PURPOSE: Radiation oncologists rely on available clinical information (biopsy Gleason score and prostate-specific antigen [PSA]) to determine the optimal treatment regimen for each prostate cancer patient. Existing published nomograms correlating clinical to pathologic extent of disease were based on patients treated in the 1980s and 1990s at select academic institutions. We used the Surveillance, Epidemiology, and End Results (SEER) database to examine pathologic outcomes (Gleason score and cancer stage) in early prostate cancer patients based on biopsy Gleason score and PSA concentration.

METHODS AND MATERIALS: This analysis included 25,858 patients whose cancer was diagnosed between 2010 and 2011, with biopsy Gleason scores of 6 to 7 and clinical stage T1 to T2 disease, who underwent radical prostatectomy. In subgroups based on biopsy Gleason score and PSA level, we report the proportion of patients with pathologically advanced disease (positive surgical margin or pT3-T4 disease) or whose Gleason score was upgraded. Logistic regression was used to examine factors associated with pathologic outcomes.

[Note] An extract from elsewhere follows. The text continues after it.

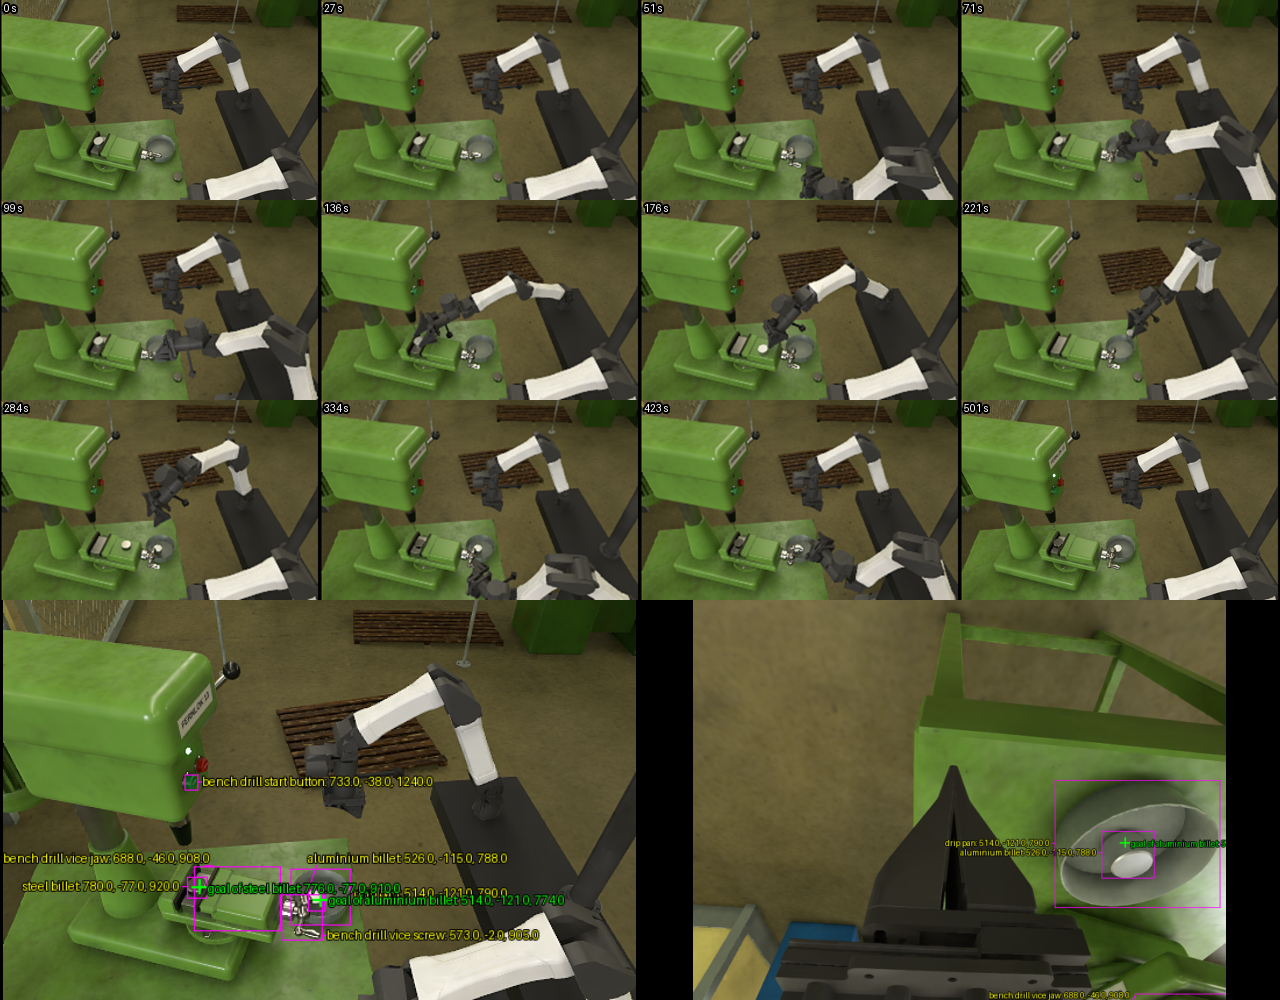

RESULTS: For patients with biopsy Gleason score 6 cancers, 84% of those with PSA <10 ng/mL had surgical T2 disease with negative margins; this decreased to 61% in patients with PSA of 20 to 29.9 ng/mL. Gleason score upgrading was seen in 43% (PSA: <10 ng/mL) to 61% (PSA: 20-29.9 ng/mL) of biopsy Gleason 6 patients. Patients with biopsy Gleason 7 cancers had a one-third (Gleason 3 + 4; PSA: <10 ng/mL) to two-thirds (Gleason 4 + 3; PSA: 20-29.9 ng/mL) probability of having pathologically advanced disease. Gleason score upgrading was seen in 11% to 19% of patients with biopsy Gleason 4 + 3 cancers. Multivariable analysis showed that higher PSA and older age were associated with Gleason score upgrading and pathologically advanced disease.

CONCLUSIONS: This is the first population-based study to examine pathologic extent of disease and pathologic Gleason score upgrading based on clinically available information in modern patients. These data inform the selection of radiation therapy strategies and an understanding of whether prostatectomy alone is likely to be curative for patients with early prostate cancers.